CFOs Are Deferring 25% of AI Investments to 2027 Pending ROI Proof. Engineering Leaders: How Are You Responding?
I just got out of our quarterly business review, and let me tell you—the conversation about AI investments has completely shifted. Our CFO, who was enthusiastically green-lighting AI experiments six months ago, just asked me to “prove the ROI or justify why we’re still spending.”
Turns out we’re not alone. Forrester predicts that enterprises will defer 25% of their planned AI spend into 2027 as financial rigor slows production deployments and wipes out proofs of concept.

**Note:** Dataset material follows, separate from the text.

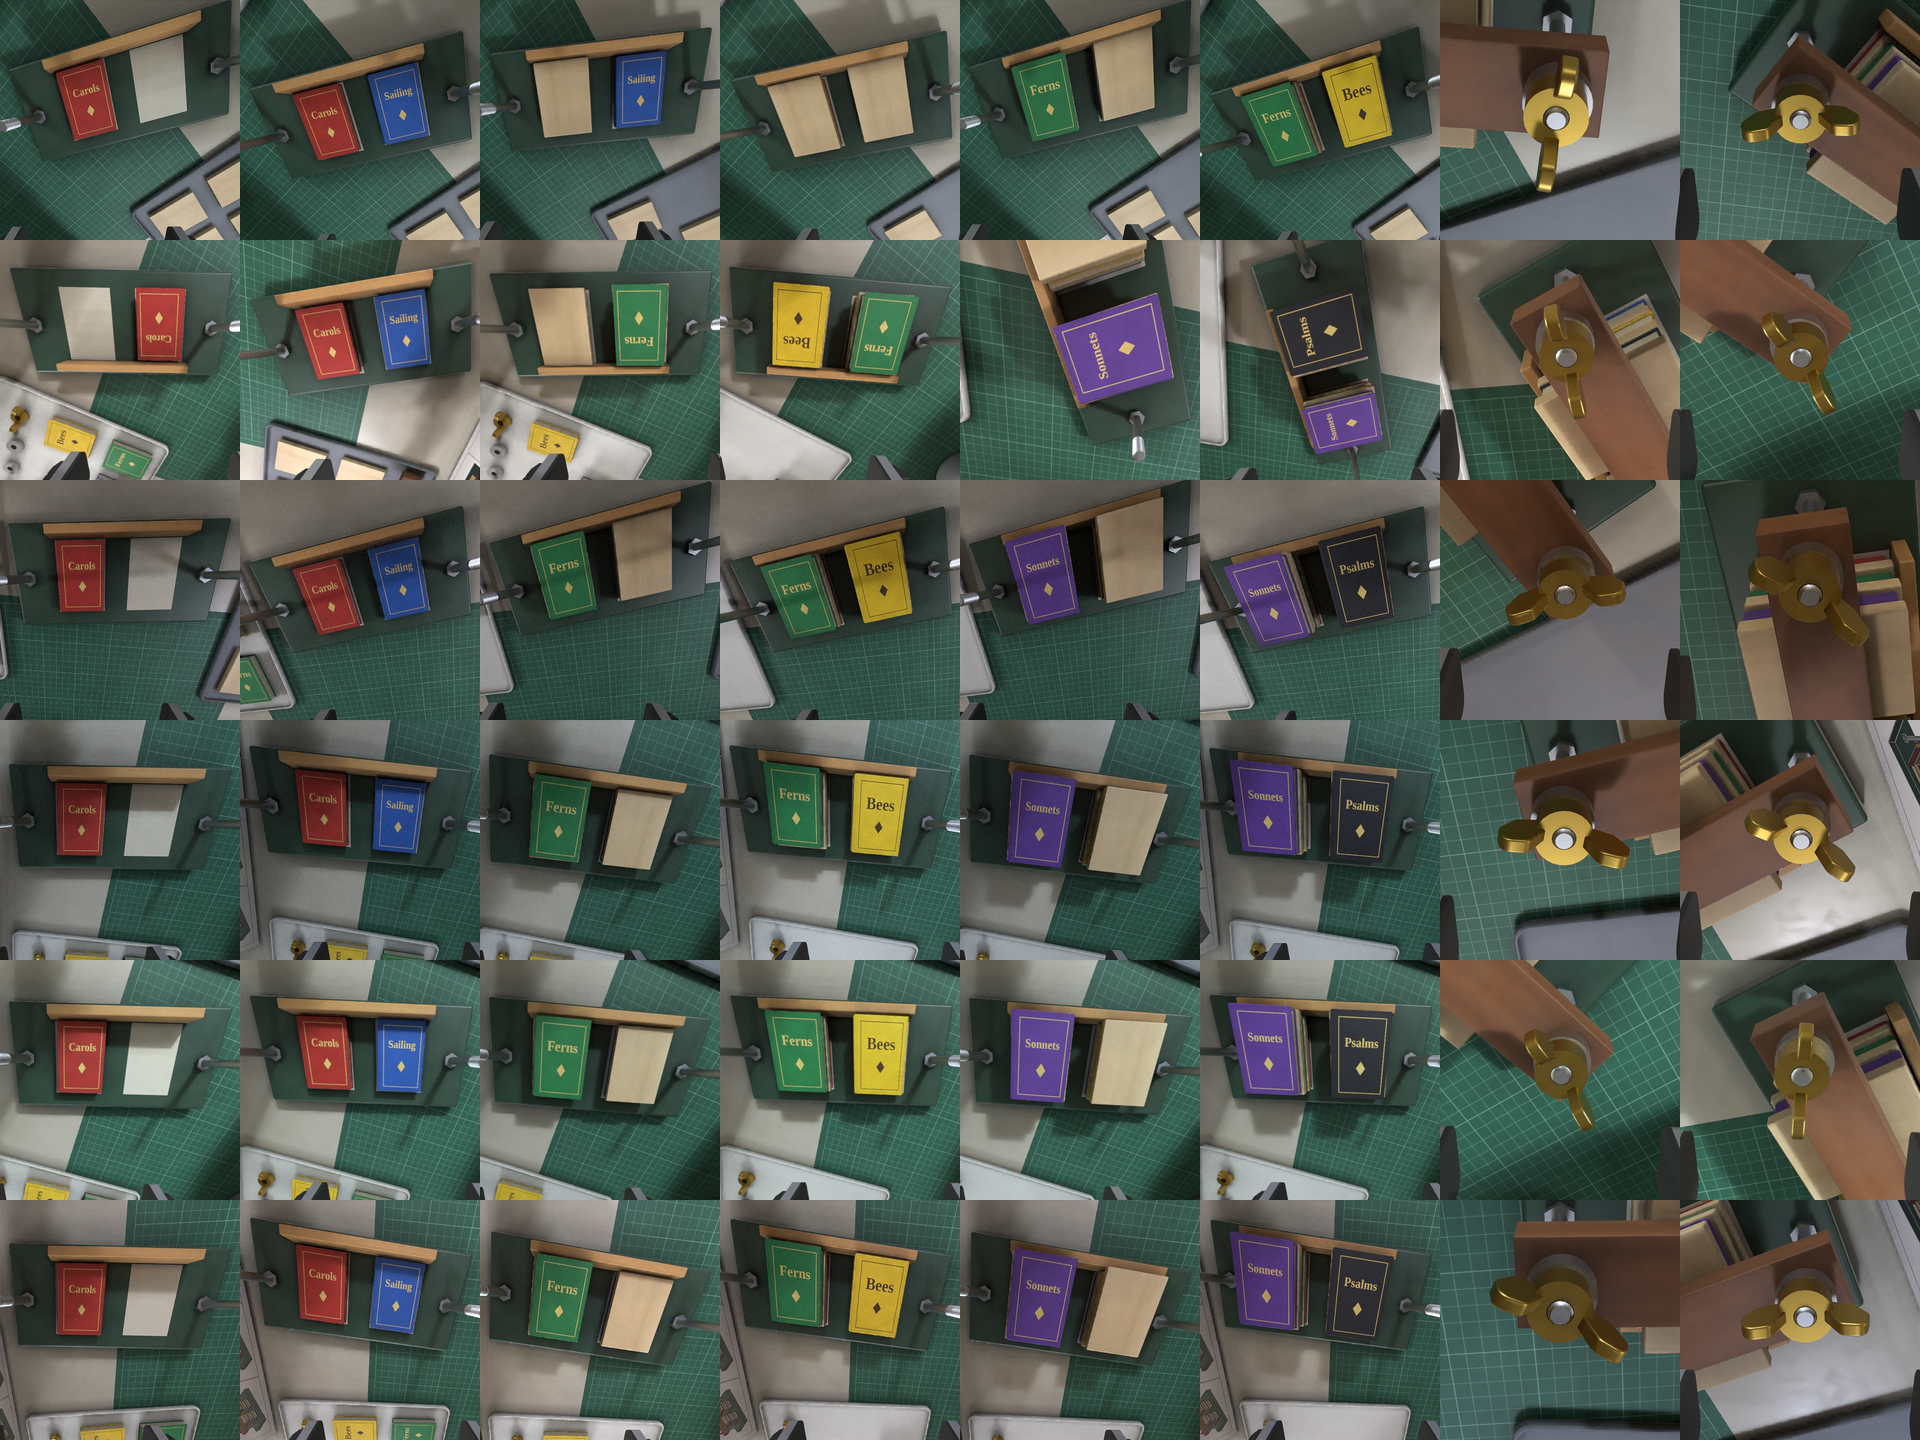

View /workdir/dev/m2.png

And when you look at the data, it’s hard to blame finance teams for pumping the brakes:
- Only 14% of CFOs report seeing clear, measurable impact from their AI investments so far
- Only 25% of AI initiatives have delivered expected ROI over the last few years
- Yet 78% of enterprises use AI in at least one business function, but only 23% actively measure their return on investment
That last stat really hit me. We’re all in on AI, but we’re flying blind on whether it’s actually working.
The Measurement Challenge
Here’s what I’m wrestling with: What should we actually measure?
The frameworks I’m seeing break down into a few categories:
Financial Metrics (what CFOs want):
- Total Cost of Ownership (TCO): infrastructure, data engineering, talent, model upkeep
- Labor cost reductions: hours saved from automation, productivity gains
- Operational efficiency: reduced resource consumption from streamlined workflows
Engineering & Performance Metrics (what we can track):
- Risk-adjusted ROI: hallucination rates, guardrail interventions, model drift
- Architectural impact: preventing tech debt, reducing integration complexity
- Compliance and security: automated verification, vulnerability prevention
Strategic Benefits (hardest to quantify):
- Faster workflows and time-to-market improvements
- Better accuracy and quality improvements
- Enhanced customer experience
- Competitive advantage
The problem? My CFO cares most about the first category, but I think the real value is in the second and third.
The Platform Engineering Angle
One thing that’s helping our conversation: We’re starting to treat AI costs like infrastructure costs. Platform engineering is converging with AI, and we’re implementing:
- AI-specific budgets for token consumption and inference costs
- Financial guardrails baked into the development lifecycle
- FinOps for AI - tracking spend at the team and project level
This is giving us a common language with finance. When I can show our CFO that Team A spent $12K on Claude API calls last month but shipped features 40% faster, that’s a conversation we can both understand.
The 61% Problem
According to recent data, 61% of CEOs are under increasing pressure to show returns on AI investments compared to a year ago. That pressure rolls downhill to us—the engineering and product leaders who have to translate “AI is making us better” into numbers that justify continued investment.
And honestly? I don’t think we’ve figured this out yet as an industry.
So I’m Asking the Community
What metrics are you using to justify AI spend?
How do you measure the value of AI initiatives that improve architecture, reduce tech debt, or enhance developer productivity?
Have you successfully made the business case to your finance team? What worked?
Because right now, I’m seeing a lot of AI investments that are genuinely valuable getting killed because we can’t translate the value into language that resonates with CFOs. And deferring 25% of AI spend into 2027 means we’re about to lose a year of momentum.
Would love to hear how you’re navigating this. What’s actually working for you?